Theresa May kept Brexit 'out of hands' of Boris Johnson
- Published
Theresa May wanted to keep Brexit negotiations "out of the hands" of Boris Johnson, a former cabinet minster has claimed.
Jeremy Hunt said Mrs May made a "deliberate decision" to sideline the then Foreign Secretary Mr Johnson.
Talks were instead entrusted to the new Department for Exiting the European Union (DExEU).
The decision to found the department was branded a "mistake" by Mr Hunt's cabinet colleague David Lidington.
The comments, made by Mr Hunt and Mr Lidington in interviews with the Institute for Government (IfG) think tank, hint at Theresa May's thinking in the crucial months after the UK voted to leave the EU.
Asked if the Foreign Office had been sidelined during the Brexit negotiations, Mr Hunt said: "It was a deliberate decision to take Brexit out of the hands of the Foreign Office while Boris was foreign secretary, that was what Number 10 intended.
"When I became foreign secretary, we got a bit more involved."
On becoming prime minister, Mrs May founded DExEU and handed over responsibility for negotiations to the new secretary of state, David Davis.
Both Mr Davis and Mr Johnson resigned from Mrs May's cabinet in July 2018 after she presented them with her so-called 'Chequers plan' to keep the UK closely aligned to EU goods regulations.
'A mistake'
Speaking to the IfG, the former de-facto deputy prime minister David Lidington said: "I think that, as is now recognised, it was a mistake to create DExEU as a separate department.
"The fact that you had then DExEU try to do things and Number 10 and the Cabinet Office trying to do things as well…trying to knit that together just took more energy and time and resource than should have been necessary.
"In my ideal world, I would not have invented DExEU as a department. I would have had a big unit, but I would have located it as an annex to the Cabinet Office and Number 10, because the prime minister was going to be driving the negotiations."
'The final leap'
Cross-party talks on Brexit in the spring of 2019 came "pretty close" to succeeding, Mr Lidington also suggested.
Having failed to pass her Brexit deal on three occasions and facing significant opposition from within her party, Mrs May invited opposition ministers to talks to try to find a compromise solution that would have broad support.

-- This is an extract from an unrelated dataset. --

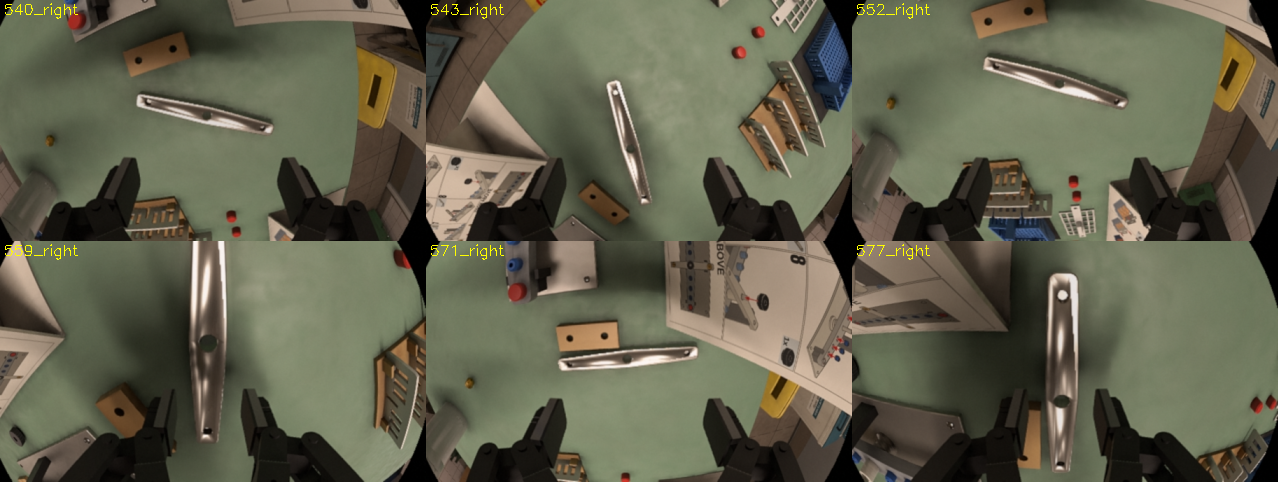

The talks collapsed on 17 May 2019, with the Labour Party leader Jeremy Corbyn saying the government had "not fundamentally shifted its view".
The discussions foundered on the issues of customs and a second referendum, according to Mr Lidington.
Labour demanded a customs union with the EU and a default referendum on Brexit, which the government was not willing to concede.
"There was an unwillingness on both sides to make the final leap," Mr Lidington said of the talks.
He also intimated that Mrs May should have reached out to opposition leaders when she became prime minister in 2016 to build consensus.
"There should have been a different approach to the negotiations at the start," said Mr Lidington.
"And possibly an attempt to reach out to other parties early on, saying: 'This is a national decision, we have had a vote in the referendum, now we need to move forward together'."
Reflecting on Mrs May's decision to take a hard line in the Brexit negotiations, Mr Lidington added: "I think probably she felt that, having supported Remain, that she had to demonstrate her credentials as committed to delivering the referendum result."